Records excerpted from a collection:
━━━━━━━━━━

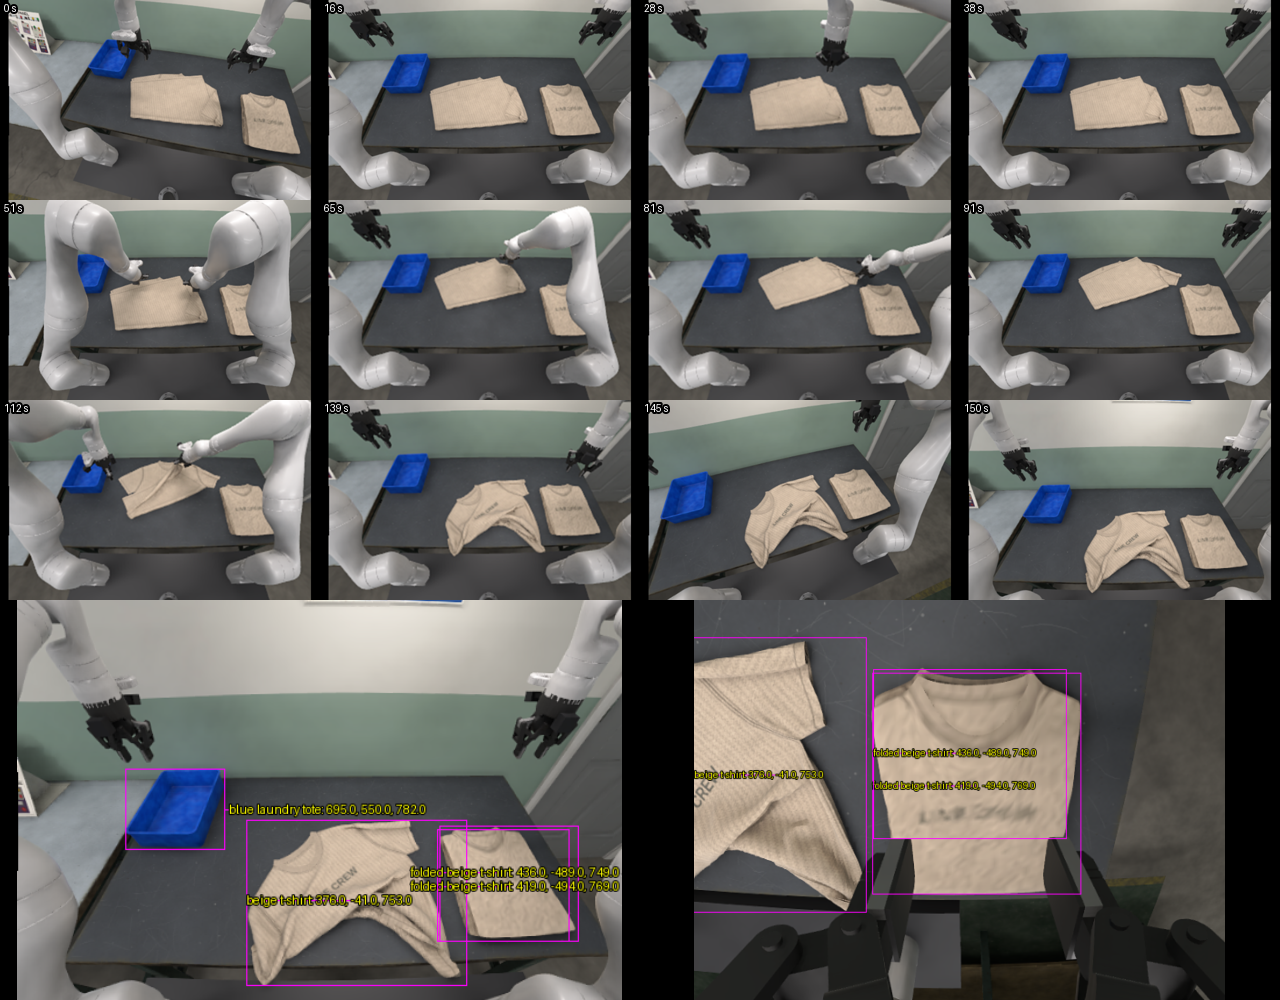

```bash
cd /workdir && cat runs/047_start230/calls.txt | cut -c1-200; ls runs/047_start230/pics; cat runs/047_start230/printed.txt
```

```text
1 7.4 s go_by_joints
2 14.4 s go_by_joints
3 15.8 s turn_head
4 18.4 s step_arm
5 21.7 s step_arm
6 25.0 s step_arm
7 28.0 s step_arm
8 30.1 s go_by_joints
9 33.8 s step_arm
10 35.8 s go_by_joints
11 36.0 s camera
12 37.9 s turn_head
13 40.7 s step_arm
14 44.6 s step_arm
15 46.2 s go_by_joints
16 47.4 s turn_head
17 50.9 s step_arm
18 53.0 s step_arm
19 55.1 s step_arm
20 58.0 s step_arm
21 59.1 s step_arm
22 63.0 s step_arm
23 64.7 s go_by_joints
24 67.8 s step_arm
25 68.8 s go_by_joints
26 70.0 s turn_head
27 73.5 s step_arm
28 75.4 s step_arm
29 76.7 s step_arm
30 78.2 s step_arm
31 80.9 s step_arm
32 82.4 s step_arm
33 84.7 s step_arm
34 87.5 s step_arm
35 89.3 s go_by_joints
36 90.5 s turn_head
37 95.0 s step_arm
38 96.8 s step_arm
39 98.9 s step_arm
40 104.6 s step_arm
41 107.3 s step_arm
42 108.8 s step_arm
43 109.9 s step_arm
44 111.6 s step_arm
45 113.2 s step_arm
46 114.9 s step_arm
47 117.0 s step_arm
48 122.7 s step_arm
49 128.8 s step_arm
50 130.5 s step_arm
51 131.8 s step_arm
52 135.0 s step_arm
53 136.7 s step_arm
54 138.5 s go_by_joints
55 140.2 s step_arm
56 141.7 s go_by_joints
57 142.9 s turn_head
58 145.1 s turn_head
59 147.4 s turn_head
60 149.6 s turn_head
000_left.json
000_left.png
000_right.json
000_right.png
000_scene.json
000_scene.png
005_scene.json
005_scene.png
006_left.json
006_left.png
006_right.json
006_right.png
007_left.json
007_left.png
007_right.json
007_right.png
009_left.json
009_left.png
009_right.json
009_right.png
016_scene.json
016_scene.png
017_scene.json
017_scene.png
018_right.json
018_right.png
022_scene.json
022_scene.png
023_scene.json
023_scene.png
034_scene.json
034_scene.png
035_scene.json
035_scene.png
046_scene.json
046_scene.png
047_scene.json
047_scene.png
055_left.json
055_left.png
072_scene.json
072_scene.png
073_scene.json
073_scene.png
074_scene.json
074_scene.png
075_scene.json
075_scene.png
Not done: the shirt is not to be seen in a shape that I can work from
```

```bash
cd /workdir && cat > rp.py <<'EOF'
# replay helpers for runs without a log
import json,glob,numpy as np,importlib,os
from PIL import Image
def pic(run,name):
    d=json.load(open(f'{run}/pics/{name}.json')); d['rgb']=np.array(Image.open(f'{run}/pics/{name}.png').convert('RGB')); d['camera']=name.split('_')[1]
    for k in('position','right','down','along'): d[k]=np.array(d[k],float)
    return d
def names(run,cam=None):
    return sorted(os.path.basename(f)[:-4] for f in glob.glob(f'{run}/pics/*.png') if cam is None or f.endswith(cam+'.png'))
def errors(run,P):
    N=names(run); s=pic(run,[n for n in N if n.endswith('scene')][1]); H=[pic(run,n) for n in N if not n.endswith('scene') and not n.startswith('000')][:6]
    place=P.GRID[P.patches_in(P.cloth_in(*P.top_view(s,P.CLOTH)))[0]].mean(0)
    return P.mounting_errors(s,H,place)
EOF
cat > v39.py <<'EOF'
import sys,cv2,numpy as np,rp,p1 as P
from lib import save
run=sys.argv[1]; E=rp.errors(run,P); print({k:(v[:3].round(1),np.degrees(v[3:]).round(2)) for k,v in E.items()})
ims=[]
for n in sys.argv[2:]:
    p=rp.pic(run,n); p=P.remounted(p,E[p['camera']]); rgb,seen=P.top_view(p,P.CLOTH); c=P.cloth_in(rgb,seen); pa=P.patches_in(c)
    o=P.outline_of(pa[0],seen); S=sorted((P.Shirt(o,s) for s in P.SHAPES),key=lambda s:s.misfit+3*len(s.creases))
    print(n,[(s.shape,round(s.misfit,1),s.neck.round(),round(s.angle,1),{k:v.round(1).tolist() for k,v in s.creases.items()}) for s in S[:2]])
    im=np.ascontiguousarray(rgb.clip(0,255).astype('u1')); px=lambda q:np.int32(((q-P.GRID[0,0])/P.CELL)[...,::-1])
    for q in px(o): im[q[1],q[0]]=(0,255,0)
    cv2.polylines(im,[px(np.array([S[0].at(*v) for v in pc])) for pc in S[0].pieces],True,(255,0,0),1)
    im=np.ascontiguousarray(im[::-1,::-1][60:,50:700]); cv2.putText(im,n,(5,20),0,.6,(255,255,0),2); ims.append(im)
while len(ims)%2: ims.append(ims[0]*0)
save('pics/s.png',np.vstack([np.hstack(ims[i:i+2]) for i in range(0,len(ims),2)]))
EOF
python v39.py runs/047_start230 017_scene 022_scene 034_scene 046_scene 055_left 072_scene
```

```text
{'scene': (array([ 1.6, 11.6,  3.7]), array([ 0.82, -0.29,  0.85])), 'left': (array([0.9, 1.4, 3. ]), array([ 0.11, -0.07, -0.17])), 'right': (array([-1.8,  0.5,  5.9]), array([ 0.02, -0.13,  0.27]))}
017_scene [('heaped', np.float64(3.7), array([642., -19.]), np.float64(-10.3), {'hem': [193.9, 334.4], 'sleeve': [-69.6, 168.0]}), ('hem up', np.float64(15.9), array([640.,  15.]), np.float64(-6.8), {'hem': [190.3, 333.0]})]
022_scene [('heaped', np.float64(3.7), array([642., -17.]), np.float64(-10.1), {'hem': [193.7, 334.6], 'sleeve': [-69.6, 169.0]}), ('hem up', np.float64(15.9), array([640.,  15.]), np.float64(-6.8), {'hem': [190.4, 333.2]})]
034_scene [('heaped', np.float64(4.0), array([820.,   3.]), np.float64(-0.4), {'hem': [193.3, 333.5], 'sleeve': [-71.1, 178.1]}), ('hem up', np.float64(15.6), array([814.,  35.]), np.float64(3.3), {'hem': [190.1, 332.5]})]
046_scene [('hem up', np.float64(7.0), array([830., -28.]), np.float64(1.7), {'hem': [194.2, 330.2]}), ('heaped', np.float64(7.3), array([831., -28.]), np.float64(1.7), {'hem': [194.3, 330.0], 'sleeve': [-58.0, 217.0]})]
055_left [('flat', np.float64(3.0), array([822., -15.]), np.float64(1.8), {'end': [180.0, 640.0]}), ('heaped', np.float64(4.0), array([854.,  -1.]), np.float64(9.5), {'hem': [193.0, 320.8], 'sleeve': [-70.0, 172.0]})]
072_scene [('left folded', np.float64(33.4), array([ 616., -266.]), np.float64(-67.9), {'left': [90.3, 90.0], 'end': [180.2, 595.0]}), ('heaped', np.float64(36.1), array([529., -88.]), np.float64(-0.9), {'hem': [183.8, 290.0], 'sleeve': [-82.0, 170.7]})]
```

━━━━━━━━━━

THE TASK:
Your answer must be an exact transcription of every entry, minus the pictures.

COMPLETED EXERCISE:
```bash
cd /workdir && cat runs/047_start230/calls.txt | cut -c1-200; ls runs/047_start230/pics; cat runs/047_start230/printed.txt
```

```text
1 7.4 s go_by_joints
2 14.4 s go_by_joints
3 15.8 s turn_head
4 18.4 s step_arm
5 21.7 s step_arm
6 25.0 s step_arm
7 28.0 s step_arm
8 30.1 s go_by_joints
9 33.8 s step_arm
10 35.8 s go_by_joints
11 36.0 s camera
12 37.9 s turn_head
13 40.7 s step_arm
14 44.6 s step_arm
15 46.2 s go_by_joints
16 47.4 s turn_head
17 50.9 s step_arm
18 53.0 s step_arm
19 55.1 s step_arm
20 58.0 s step_arm
21 59.1 s step_arm
22 63.0 s step_arm
23 64.7 s go_by_joints
24 67.8 s step_arm
25 68.8 s go_by_joints
26 70.0 s turn_head
27 73.5 s step_arm
28 75.4 s step_arm
29 76.7 s step_arm
30 78.2 s step_arm
31 80.9 s step_arm
32 82.4 s step_arm
33 84.7 s step_arm
34 87.5 s step_arm
35 89.3 s go_by_joints
36 90.5 s turn_head
37 95.0 s step_arm
38 96.8 s step_arm
39 98.9 s step_arm
40 104.6 s step_arm
41 107.3 s step_arm
42 108.8 s step_arm
43 109.9 s step_arm
44 111.6 s step_arm
45 113.2 s step_arm
46 114.9 s step_arm
47 117.0 s step_arm
48 122.7 s step_arm
49 128.8 s step_arm
50 130.5 s step_arm
51 131.8 s step_arm
52 135.0 s step_arm
53 136.7 s step_arm
54 138.5 s go_by_joints
55 140.2 s step_arm
56 141.7 s go_by_joints
57 142.9 s turn_head
58 145.1 s turn_head
59 147.4 s turn_head
60 149.6 s turn_head
000_left.json
000_left.png
000_right.json
000_right.png
000_scene.json
000_scene.png
005_scene.json
005_scene.png
006_left.json
006_left.png
006_right.json
006_right.png
007_left.json
007_left.png
007_right.json
007_right.png
009_left.json
009_left.png
009_right.json
009_right.png
016_scene.json
016_scene.png
017_scene.json
017_scene.png
018_right.json
018_right.png
022_scene.json
022_scene.png
023_scene.json
023_scene.png
034_scene.json
034_scene.png
035_scene.json
035_scene.png
046_scene.json
046_scene.png
047_scene.json
047_scene.png
055_left.json
055_left.png
072_scene.json
072_scene.png
073_scene.json
073_scene.png
074_scene.json
074_scene.png
075_scene.json
075_scene.png
Not done: the shirt is not to be seen in a shape that I can work from
```

```bash
cd /workdir && cat > rp.py <<'EOF'
# replay helpers for runs without a log
import json,glob,numpy as np,importlib,os
from PIL import Image
def pic(run,name):
    d=json.load(open(f'{run}/pics/{name}.json')); d['rgb']=np.array(Image.open(f'{run}/pics/{name}.png').convert('RGB')); d['camera']=name.split('_')[1]
    for k in('position','right','down','along'): d[k]=np.array(d[k],float)
    return d
def names(run,cam=None):
    return sorted(os.path.basename(f)[:-4] for f in glob.glob(f'{run}/pics/*.png') if cam is None or f.endswith(cam+'.png'))
def errors(run,P):
    N=names(run); s=pic(run,[n for n in N if n.endswith('scene')][1]); H=[pic(run,n) for n in N if not n.endswith('scene') and not n.startswith('000')][:6]
    place=P.GRID[P.patches_in(P.cloth_in(*P.top_view(s,P.CLOTH)))[0]].mean(0)
    return P.mounting_errors(s,H,place)
EOF
cat > v39.py <<'EOF'
import sys,cv2,numpy as np,rp,p1 as P
from lib import save
run=sys.argv[1]; E=rp.errors(run,P); print({k:(v[:3].round(1),np.degrees(v[3:]).round(2)) for k,v in E.items()})
ims=[]
for n in sys.argv[2:]:
    p=rp.pic(run,n); p=P.remounted(p,E[p['camera']]); rgb,seen=P.top_view(p,P.CLOTH); c=P.cloth_in(rgb,seen); pa=P.patches_in(c)
    o=P.outline_of(pa[0],seen); S=sorted((P.Shirt(o,s) for s in P.SHAPES),key=lambda s:s.misfit+3*len(s.creases))
    print(n,[(s.shape,round(s.misfit,1),s.neck.round(),round(s.angle,1),{k:v.round(1).tolist() for k,v in s.creases.items()}) for s in S[:2]])
    im=np.ascontiguousarray(rgb.clip(0,255).astype('u1')); px=lambda q:np.int32(((q-P.GRID[0,0])/P.CELL)[...,::-1])
    for q in px(o): im[q[1],q[0]]=(0,255,0)
    cv2.polylines(im,[px(np.array([S[0].at(*v) for v in pc])) for pc in S[0].pieces],True,(255,0,0),1)
    im=np.ascontiguousarray(im[::-1,::-1][60:,50:700]); cv2.putText(im,n,(5,20),0,.6,(255,255,0),2); ims.append(im)
while len(ims)%2: ims.append(ims[0]*0)
save('pics/s.png',np.vstack([np.hstack(ims[i:i+2]) for i in range(0,len(ims),2)]))
EOF
python v39.py runs/047_start230 017_scene 022_scene 034_scene 046_scene 055_left 072_scene
```

```text
{'scene': (array([ 1.6, 11.6,  3.7]), array([ 0.82, -0.29,  0.85])), 'left': (array([0.9, 1.4, 3. ]), array([ 0.11, -0.07, -0.17])), 'right': (array([-1.8,  0.5,  5.9]), array([ 0.02, -0.13,  0.27]))}
017_scene [('heaped', np.float64(3.7), array([642., -19.]), np.float64(-10.3), {'hem': [193.9, 334.4], 'sleeve': [-69.6, 168.0]}), ('hem up', np.float64(15.9), array([640.,  15.]), np.float64(-6.8), {'hem': [190.3, 333.0]})]
022_scene [('heaped', np.float64(3.7), array([642., -17.]), np.float64(-10.1), {'hem': [193.7, 334.6], 'sleeve': [-69.6, 169.0]}), ('hem up', np.float64(15.9), array([640.,  15.]), np.float64(-6.8), {'hem': [190.4, 333.2]})]
034_scene [('heaped', np.float64(4.0), array([820.,   3.]), np.float64(-0.4), {'hem': [193.3, 333.5], 'sleeve': [-71.1, 178.1]}), ('hem up', np.float64(15.6), array([814.,  35.]), np.float64(3.3), {'hem': [190.1, 332.5]})]
046_scene [('hem up', np.float64(7.0), array([830., -28.]), np.float64(1.7), {'hem': [194.2, 330.2]}), ('heaped', np.float64(7.3), array([831., -28.]), np.float64(1.7), {'hem': [194.3, 330.0], 'sleeve': [-58.0, 217.0]})]
055_left [('flat', np.float64(3.0), array([822., -15.]), np.float64(1.8), {'end': [180.0, 640.0]}), ('heaped', np.float64(4.0), array([854.,  -1.]), np.float64(9.5), {'hem': [193.0, 320.8], 'sleeve': [-70.0, 172.0]})]
072_scene [('left folded', np.float64(33.4), array([ 616., -266.]), np.float64(-67.9), {'left': [90.3, 90.0], 'end': [180.2, 595.0]}), ('heaped', np.float64(36.1), array([529., -88.]), np.float64(-0.9), {'hem': [183.8, 290.0], 'sleeve': [-82.0, 170.7]})]
```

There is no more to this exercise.